For the determination of the internal microstructure, the particle size and microstrains of mechanically activated powders 3Ti+2BN and 3Ti+SiC+C and of the combustion products were analyzed by X-ray powder diffraction on a Huber Guinier diffractometer at the Institute of Crystallography and Structural Physics, in Erlangen, Germany.

Analysis showed that an increase in the MA duration of the 3Ti+2BN and 3Ti+SiC+C mixtures led to a decrease in the peak intensities and broadening of the Ti peaks. With increasing activation time, the BN reflexes in the 3Ti+2BN reaction mixtures were instantly broadened and in three minutes their intensity became comparable to that of the background. Similar behavior was also observed in case of graphite in the activated 3Ti+SiC+C mixtures. This evidences the destruction of the crystal structure (amorphization) of boron nitride and graphite in the MA process [3].

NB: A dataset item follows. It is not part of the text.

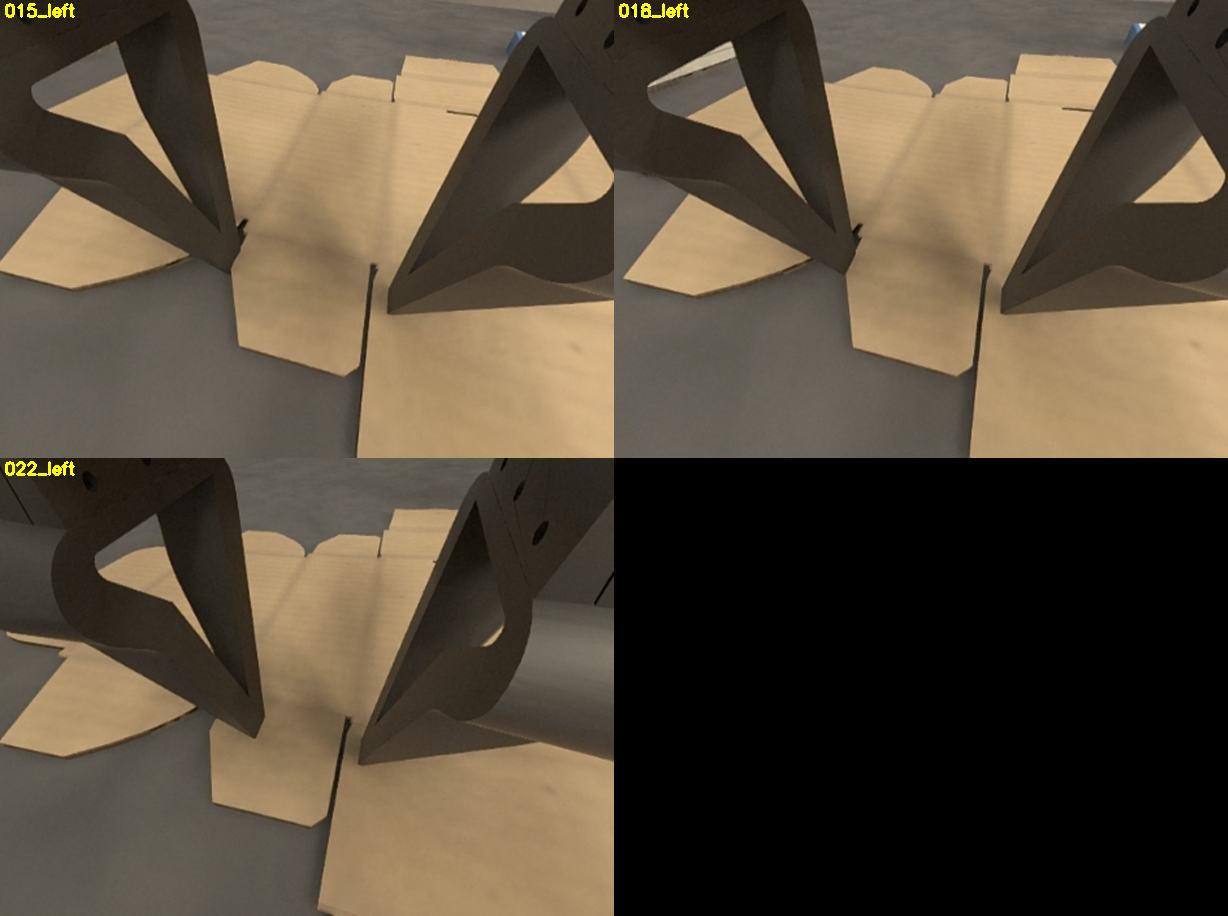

The effect of milling time on the crystalline size and strain in the powder mixtures and SHS products we determined from line broadening analysis of the XRD peaks. The Rietveld full profile refinements were carried out with the Fullprof Suite. As a result of up to 30 min MA, the average size of the Ti crystallites was found to reduced down to 25 and 50 nm in the Ti + BN and Ti─SiC─C systems, respectively. Mechanical activation was found to affect the size of product crystallites. The value of the micro stains increased with the MA duration.

Formation of nanocomposites at the stage of mechanical activation provides proper conditions for synthesizing nanostructured SHS materials with a complete inherence of the precursors’ structural morphology.

References

[1] N.F. Shkodich, N.A. Kochetov, A.S. Rogachev, D.Yu. Kovalev, N.V. Sachkova, Izv. Vyssh. Uchebn. Zaved. Tsvetn. Metall., 5, (2006) 44-50.

[2] M.A. Korchagin, M.R. Sharafutdinov, N.F. Shkodich, B.P. Tolochko, P.A. Tsygankov, I.Yu. Yagubova. Nuclear Instruments and Methods in Physics Research A, 575, (2007) 149-151.

[3] Shkodich N. F, Rogachev A. S, Neder R. B., Magerl A., S.G. Vadchenko, and O. Boyarchenko, High-Temperature Ceram. Mater. Composites, 911 (2010) 881-887.

Acknowledgement

The present work was supported by the Russian Foundation for Basic Research (Project no. 10-03-00217-а) and the Council of the RF President Grants for Support of Leading Scientific Schools (Grant no. NSh-6497.2010.3).